With Rainer gone and Marco on his way up, we tried to reach Marco first. I phoned a hotel where he might be staying in Edmonton, but to no avail. We then tried to reach Rainer in Houston, TX. Luckily, he was home. From then on we all lived a textbook example of telemedicine in practice, i.e., the ability to access and apply medical expertise remotely through technology. I would first take some digital photos of our patient. Rainer would then examine them and provide guidance. Within minutes, that was done. Images of our patient's leg, taken using an Olympus C-3030 digital camera with macro capability, were on their way from my wirelessly-LANed laptop in the HMP mess tent to Rainer's terminal at his home. By satphone, Rainer was then able to ask a series of specific questions which I then relayed by radio transceiver to John Schutt who stood by the patient in another tent. Then Rainer gave me instructions over the phone on where to find additional diagnosis equipment and medication which I then relayed by the same radio transceiver to AC Hitch who was positioned in yet another tent holding the medical supplies. Soon, I found myself by the patient's side taking his blood pressure, reading out the inches of mercury to John Schutt who then relayed them by radio to Mark Webb who had taken my place at the phone in the mess tent, who then relayed the numbers to Rainer... The patient eventually received all the care and prescription recommended by Rainer, located several thousand miles away.

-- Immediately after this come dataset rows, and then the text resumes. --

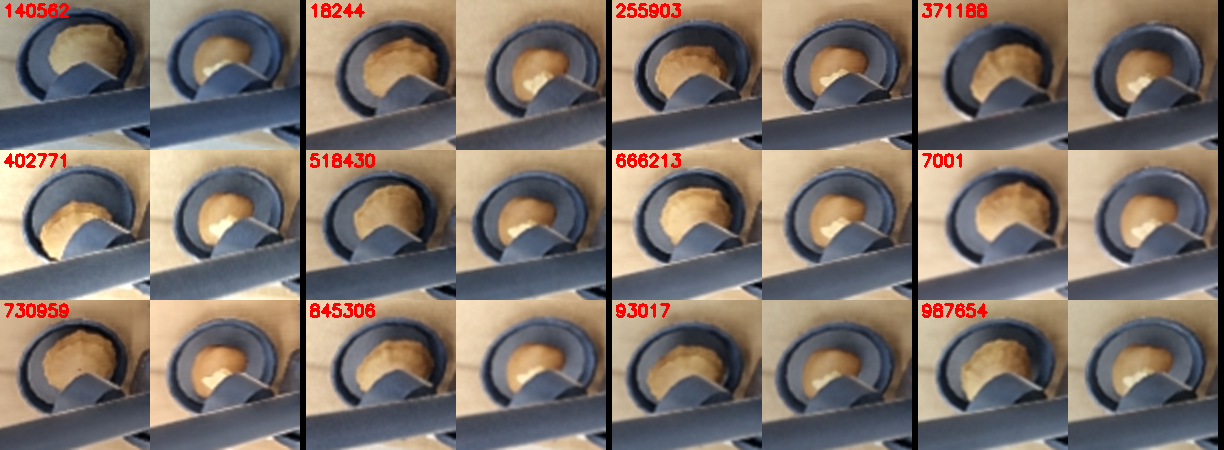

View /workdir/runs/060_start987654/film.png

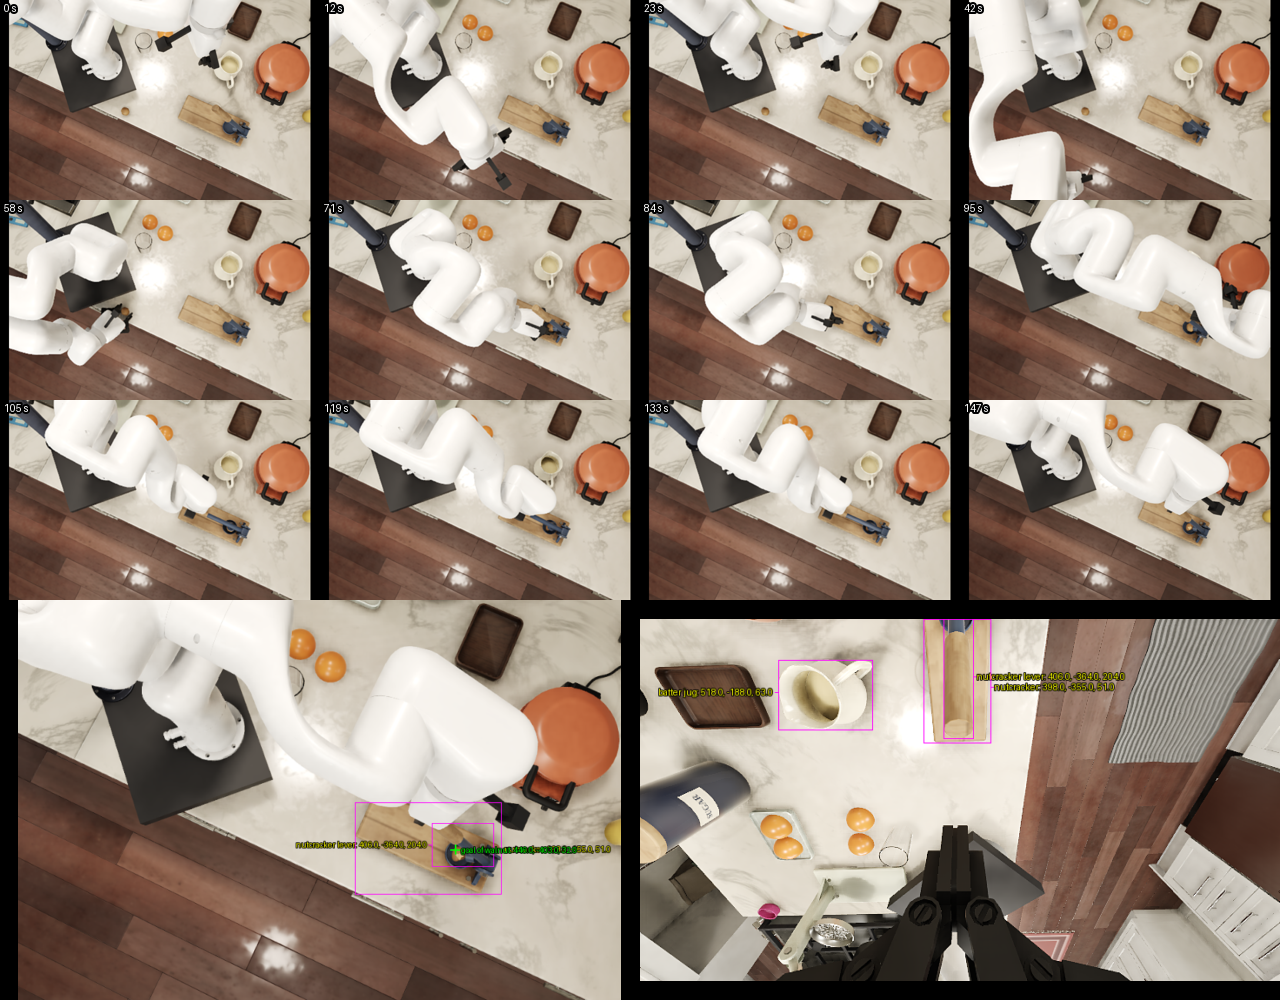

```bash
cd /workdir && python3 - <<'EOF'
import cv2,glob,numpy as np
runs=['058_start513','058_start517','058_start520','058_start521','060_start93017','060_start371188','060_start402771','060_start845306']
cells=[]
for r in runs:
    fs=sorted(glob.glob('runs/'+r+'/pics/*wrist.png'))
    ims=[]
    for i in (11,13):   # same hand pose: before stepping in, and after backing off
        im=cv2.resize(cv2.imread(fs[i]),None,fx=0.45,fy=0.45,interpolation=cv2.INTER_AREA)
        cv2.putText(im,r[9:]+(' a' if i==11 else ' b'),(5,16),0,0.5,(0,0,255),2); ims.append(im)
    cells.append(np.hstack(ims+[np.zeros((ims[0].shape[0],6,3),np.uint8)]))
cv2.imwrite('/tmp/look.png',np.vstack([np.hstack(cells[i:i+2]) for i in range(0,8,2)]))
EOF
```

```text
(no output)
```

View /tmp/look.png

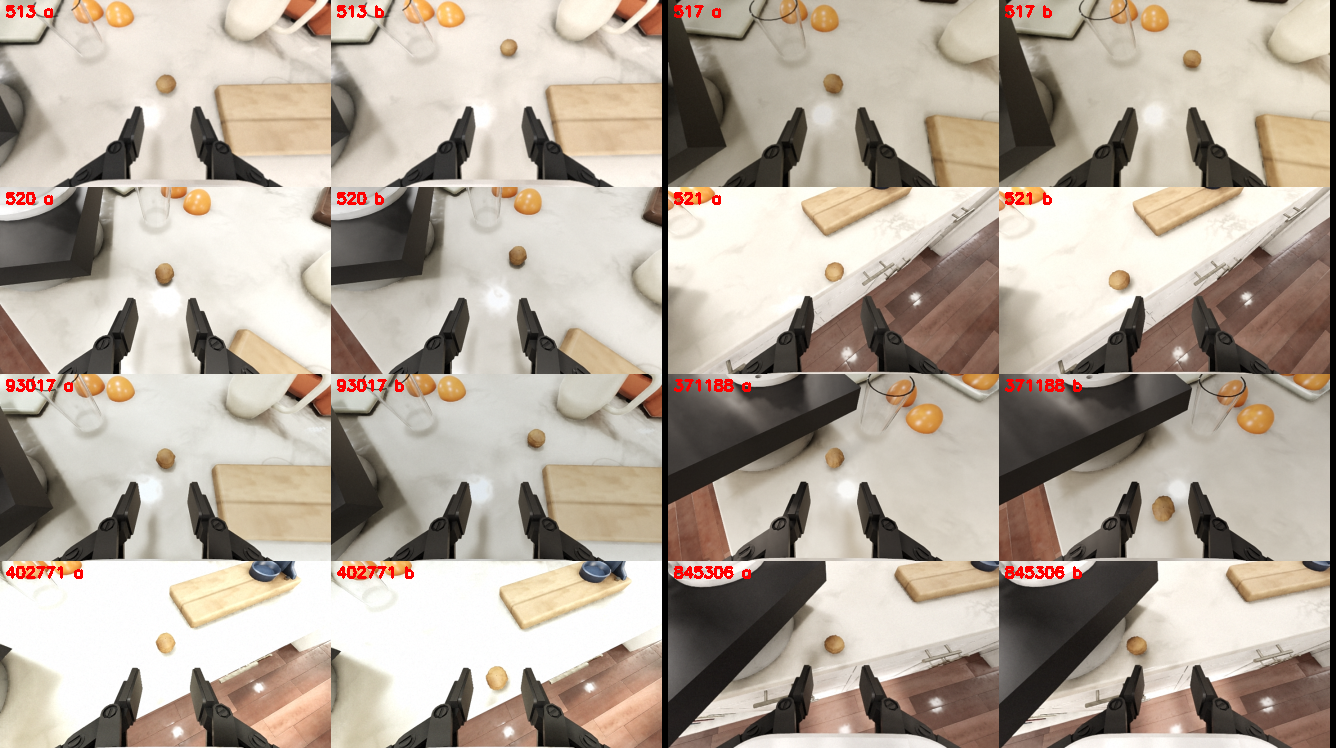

Tonight, our patient will remain in observation in his tent. He must stay warm: we'll turn on a propane heater. We think he will be OK. He will be flown out on tomorrow morning's scheduled Twin Otter flight so that Marco can examine him in Resolute Bay once he gets there. Based on Rainer's preliminary assessment, infection remains a risk, but it is anticipated that our friend will recover soon, possibly within a few days. The underlying cause of his problem may have been poor blood circulation in a lower limb due to an extended period immobility in the cold. Technology does not make the Arctic more benign. But it may make us less vulnerable.